The wine was tart on my tongue, and held a hint of bitter rot that ignited the simmering rage at the unfairness of it all. Shivers wracked my body when I considered what lay ahead: me alone in this empty house. No more warm body to share my bed. He went home to her. And I didn’t even know where. He had smiles and kisses for her. Not me.
Did he tell her he loved her when he fucked her?
The sun went down early in winter, and it grew dark here beneath the milkwoods, the air possessed of a bone-deep chill that leached all the warmth from my flesh. Perhaps they—friends, strangers, anyone—should find me here in a week’s time, frozen in my chair with a strange, joyful glitter in my dead eyes. Just like Heathcliff.
That’s when I noticed the carving of the little horse. I didn’t remember moving it from the box but the past day had been so full of dislocation. By now, with all the red wine in my system on top of the gin, I might’ve done anything since I uncorked the bottle. Except run naked down the road screaming.
I laughed at the ridiculousness of that thought.
I haven’t done that. Yet.
Random.
If wishes were horses...
The carving fit in my palm, each dainty leg so fragile, so easy to snap. I had no idea who’d created this tiny figure or how long ago, but judging by the yellowness of the bone it could be well over a hundred years old. I should keep it safe. And I needn’t hide it in a box anymore. I gave it pride of place on the mantelpiece where Paul’s old Brownie cameras used to stand (I might’ve slightly damaged them while packing, just so you know).
It could be a trick of the shadows but it
did look like the little horse was about to prance off the shelf like a circus pony. Then a wave of nausea washed over me and I took myself straight to bed. Better the oblivion of sleep than face the enormity of the quiet which was about to swallow me whole and compress me to no more than a smudge of mould on the walls.
* * *
I don’t know what woke me, but I sprawled in my empty bed with the covers twisted about my legs. My skin was damp and felt hot to the touch though the air inside the room was frigid, and I could see my breath mist before my face. The nausea still churned in my stomach, so I stumbled to the bathroom but couldn’t puke.
Instead I cradled my head on my forearms, which I rested on the toilet. Gross, I know, but I felt too shit to care about hygiene issues while I waited for the sickness to pass. That’d be the last time I go to bed on most of a bottle of wine and no dinner. No matter how much self-pity filled my paddling pool.
Maybe you’re pregnant, an evil voice whispered.
Hah! I’d actually have had to have sex the past few months for that to happen.
I heard it then: the crack of a twig and a soft snort; I was instantly alert while fear hammered a spike through my gut. There’d been break-ins last month. Burglars had held the couple living two houses down at knife point while they ransacked their home for valuables.

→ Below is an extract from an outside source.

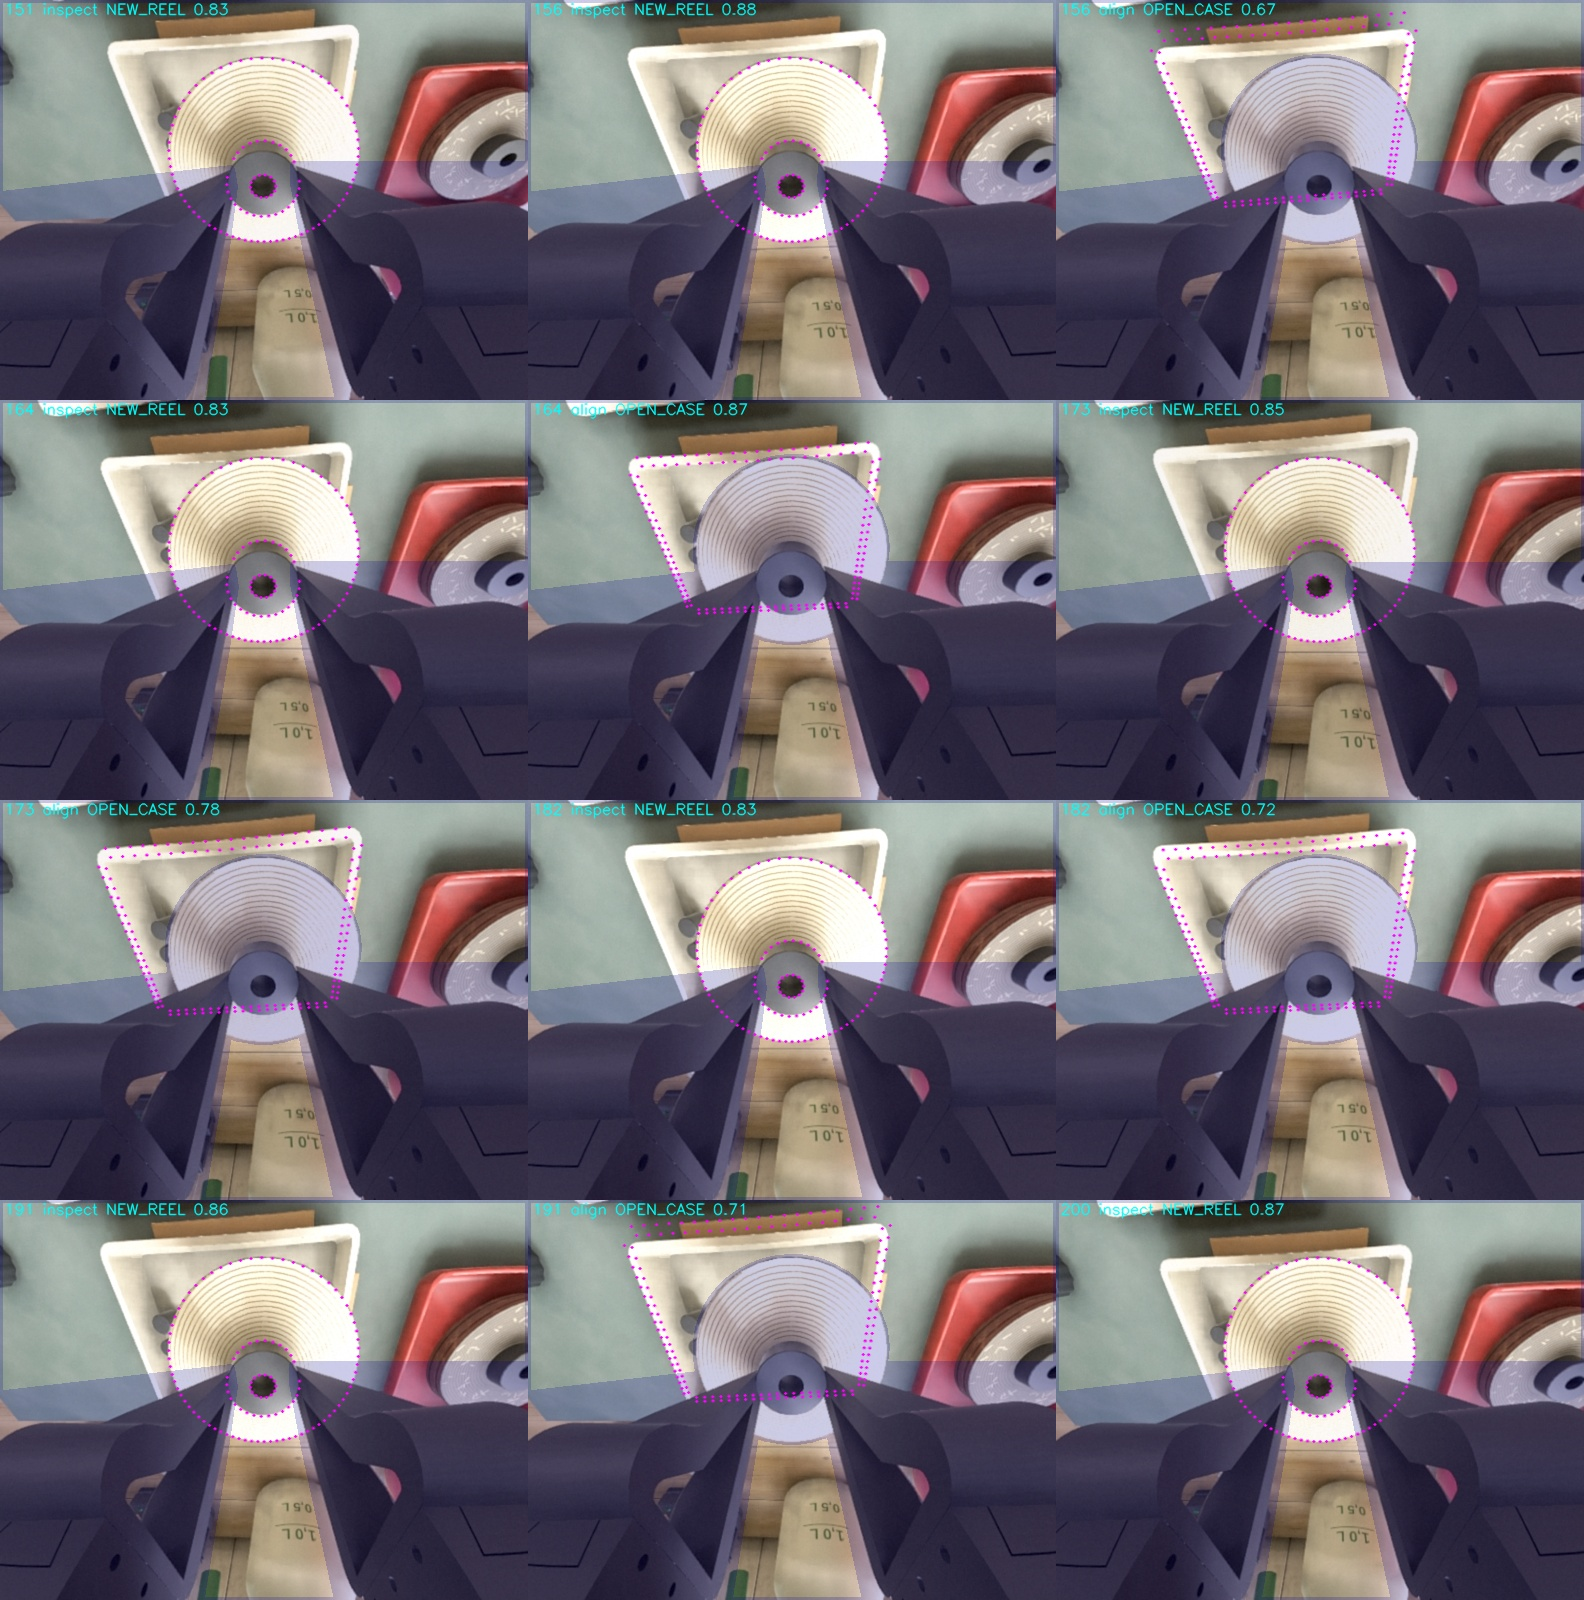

Keep calm. Just keep calm—my new mantra as I stalked over to the window. Must at least be sure it’s not a cat or the neighbour’s dog before I got the security company responding to a false alarm. I parted the curtain ever so slowly and peeked.
But it was no cat, dog or even human intruder just beyond the deck. Enough light filtered through from the moon and the orange streetlights to illuminate the arch of a neck and the restless flick of ears. A tail swished.
A motherfucking horse. In my front yard standing next to my Golf.